私は日本で知られている逸話を紹介したい。偉大なる国民的ヒーローのマサシゲ(楠木正成)は、彼の部隊をはるかにしのぐ敵軍と英雄的な戦いをして敗れたあと、7回生まれ変わることを願った。生まれ変わるたびに、彼はミカドの敵と戦いたいと考えたのである。この希望を強く述べて、彼は武将たちとともに自らの命を絶った。

 1905年の日露戦争で死んだ兵士や官吏を追悼した葬式が行われたとき、日本の有名な僧である釈宗演師は正成の願いと広瀬大佐の同様の願いについて想起されていた。この願いはチベットの神秘思想と類似していたのである。
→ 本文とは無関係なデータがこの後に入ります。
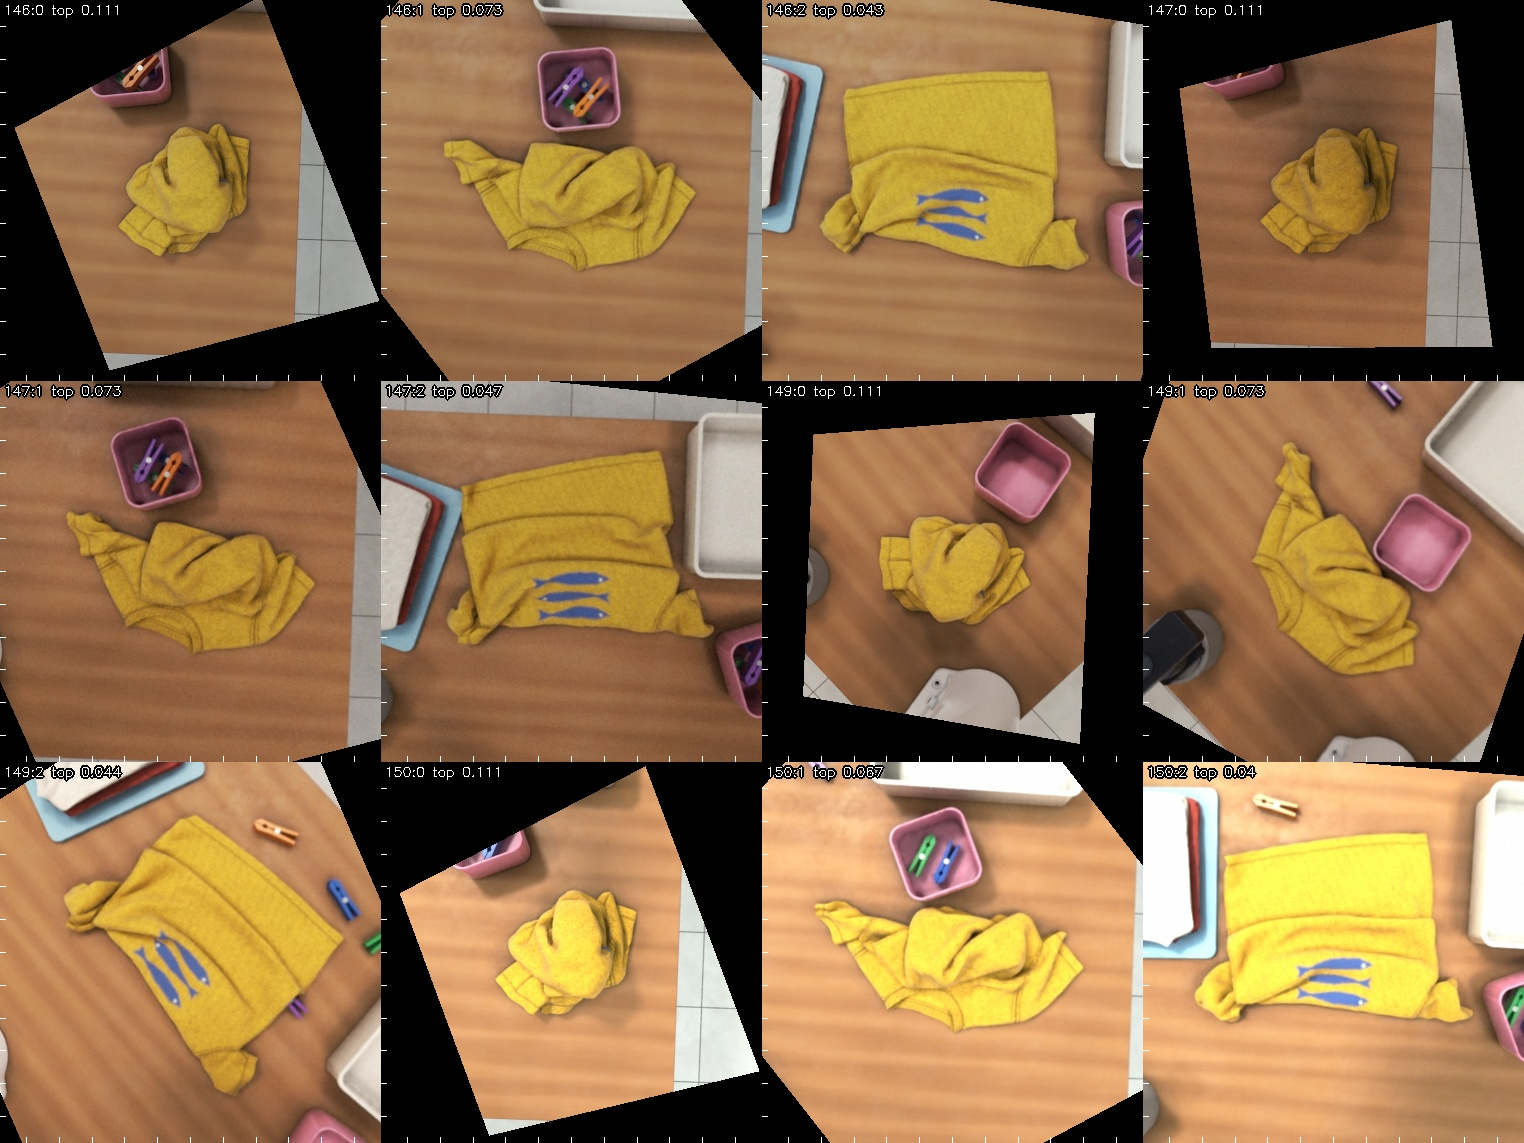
「この英雄たちが転生するのは、7回だけではありません。数千回、転生するのです。人類がつづくかぎり、彼らは転生するでしょう。過去、あるいはこの戦争において、日本の栄光のために命を捧げた人々は、その願いゆえ、また転生することになるでしょう。彼らは正成その人と言っても過言ではありません」

 このようなお話をされたあと、釈宗演師は、転生の実例を挙げ、その教義や、東洋では思考の集中として認識されている神秘的な力に言及された

 このようにアレクサンドラの口から楠木正成や広瀬大佐、釈宗演禅師の名が出てくるのには驚かされます。日本の武士道や禅に少なからぬ興味をいだいていたのでしょう。

 日本では河口慧海とも会いました。ラサに行きたいと願っている彼女の身からすれば、尊敬すべき存在であるとともに、うらやましい存在であったでしょう。公言できぬラサの情報を伝授したかもしれません。ダージリンやカリンポンは二人ともよく知っているはずですし、共通の知人もいたことでしょう。ダライラマ13世に面会したと聞いて慧海はびっくりしたはずです。

 アレクサンドラは日本を去ったあと、朝鮮半島をへて北京に移動し、しばらく滞在しました。彼女は雍和宮でないあるラマ寺に行ってはじめてケサル像を見ます。ケサルがいわば武神として崇拝されていることをはじめて知ったのです。ケサル像と呼ばれながら関羽像であることも多いのですが、これはどうでしょうか。

 そのあと1918年から1920年にかけての3年近く、ツォンカパの生地としても知られるクンブム(タール寺)に滞在します。彼女は仏教についてのストレートな著作も多いのですが、チベット仏教の基礎はこのゲルク派の大寺院で学んだのでしょう。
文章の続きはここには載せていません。